The PhenoBob is a self-navigating vehicle with a camera system for the image-based analysis of plants. While driving through a plot, the combined colour and near-infrared cameras take a series of images. The individual images are automatically compiled into a high-resolution overall picture of the plot. Plants are automatically detected and located using the recorded images.
“Using the RTK GPS coordinates of each individual plant allows the PhenoBob to relocate them in the plot, repeated measurements of the plot then tracks their leaf area over time – this applies both to beet plants and weeds,” explains Christian Hügel, Head of Seed Research Technical Centre at Strube. The automatic distinction between beet and weeds is drawn using an algorithm that has been trained with the help of artificial intelligence. In this way, the dynamics of field emergence and the development of the leaf areas in the trial plots are determined – from the moment of emergence through to the 6-leaf stage.
“In addition to the field-emergence rate and the final field emergence, we are particularly interested in the homogeneity of the leaf areas and the measurement of soil coverage. Given what has become a limited choice of herbicides, factors such as rapid soil coverage and closing of rows are becoming ever more important,” explains Dr Antje Wolff, Head of Seed Research at Strube.

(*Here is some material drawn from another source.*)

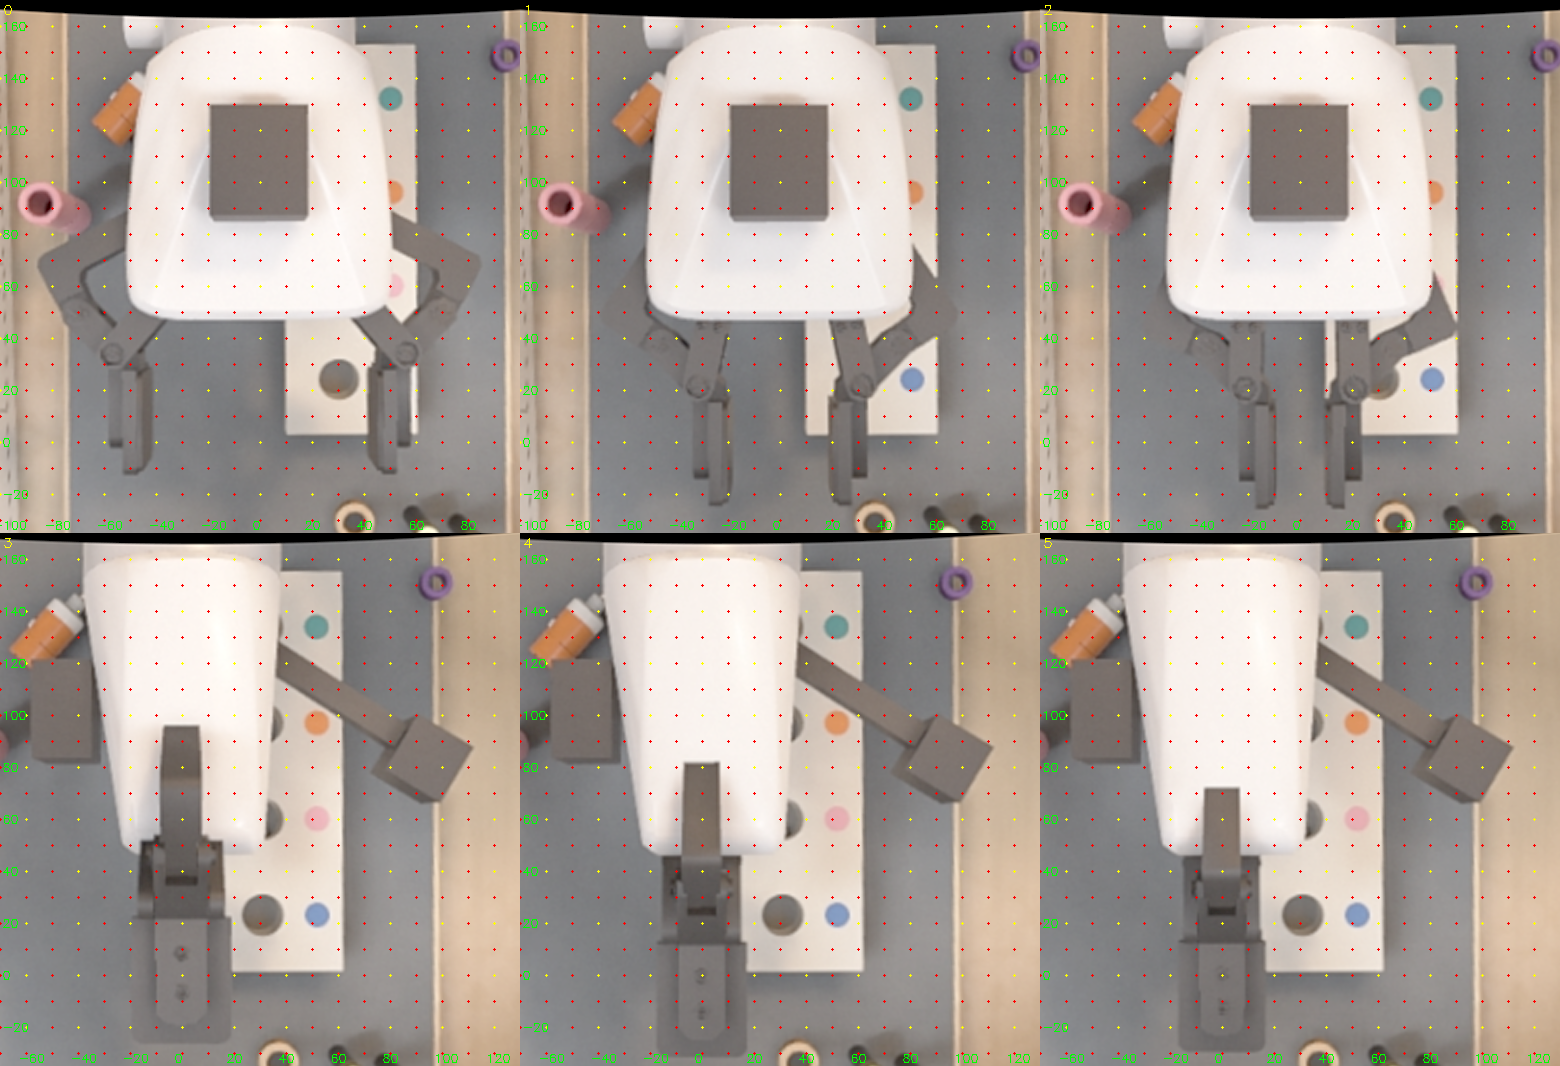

The PhenoBob also measures the mortality rate after field emergence. Such information is becoming increasingly more important, as the ban on neonicotinoid treatments has meant that the emerging plants are no longer systemically protected from harmful insects. For the first time, it is now possible to distinguish between field emergence and dying plants, and to document this distinction with images. This means that the influence of new treatments on field emergence and the survival of the emerging plants can also be quantified.
The camera and data-acquisition system were developed in cooperation with the Fraunhofer EZRT [Development Center X-ray Technology]. The vehicle conveying the camera system is the commercial, autonomously navigating DINO platform, from NAÏO technologies, a French start-up.
Since the project started, 15,000 plot measurements have been carried out, with a total of approx. 1 million plant measurements. This has generated approximately 3 terabytes of image data.